Seize the outstretched hand of multinationals
Many international groups see Belgium as a spearhead for (green) investments. Let us not discourage them by unpredictable and non-contradictory tax treatment, in particular by the announced tightening of the transfer pricing regime.
As always, the new budget agreement consists of a battery of measures having as a common thread the renewal and modernization, among others, of the labor market, a tax reform (for the moment modest) and the effort of stimulus. Great, all of this is more than welcome! But let’s wait and see what will ultimately happen after the social consultation.
One aspect (which has become a great classic) has once again appeared in the package of measures envisaged.
Intra-group pricing again targeted
What is it about ? From the announcement of a tightening of the transfer pricing regime for multinational companies.
There is no doubt that artificial transactions and therefore manipulated profit transfers must be tackled.

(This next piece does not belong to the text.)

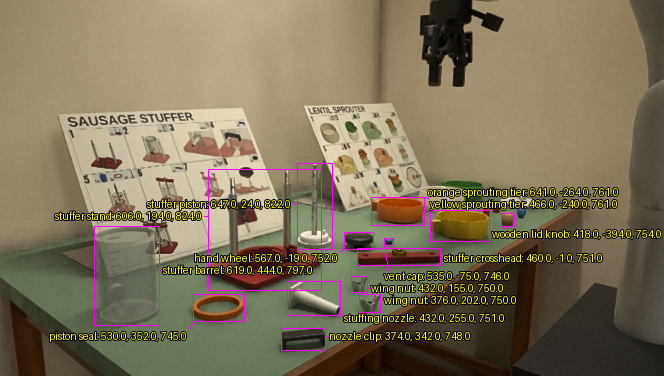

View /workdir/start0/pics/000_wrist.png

Simply put, it’s about tightening the screw a bit more when it comes to the cross-border transactions within multinationals. These are apprehended with more and more suspicion, fear that intragroup pricing may not conform to the market. Let us be clear, there is no doubt that we need to tackle artificial transactions and, therefore, manipulated profit transfers. If additional resources are to be mobilized for this purpose, the goal can only be morally laudable. Over time, countless measures have already been taken at Belgian and international level to ensure that each country receives its fair share of the pie.
These measures always entail an additional administrative burden. Most of them are so recent that the impact of their implementation cannot yet be measured. And now we are already talking about additional measures … Let’s start by correctly applying the existing measures, with an open mind, and without too much stigma or prejudice. It should also be remembered that a consensus on general principles in this area is emerging at the international level, while admitting that the way in which a country like Belgium can influence the local branch of an international group raises many more questions than questions. answers. Despite the announcement of a strong international political commitment in favor of a minimum tax, the problem in this case is not the rate, but the basis on which the rate is applied. More economic activity means more profits and more profits brought more taxes in the Belgian money bag. There is nothing simpler than that.
Economic recovery
So what’s unfortunate about all of this? Isn’t it normal that multinationals make their contribution? Yes, like I said, sure, but keep in mind what we want to achieve at the end of the day: put Belgium back on the map, relaunch it.
It is clear that we need to focus on stimulating economic activity. Both at the local level via SMEs and via multinationals.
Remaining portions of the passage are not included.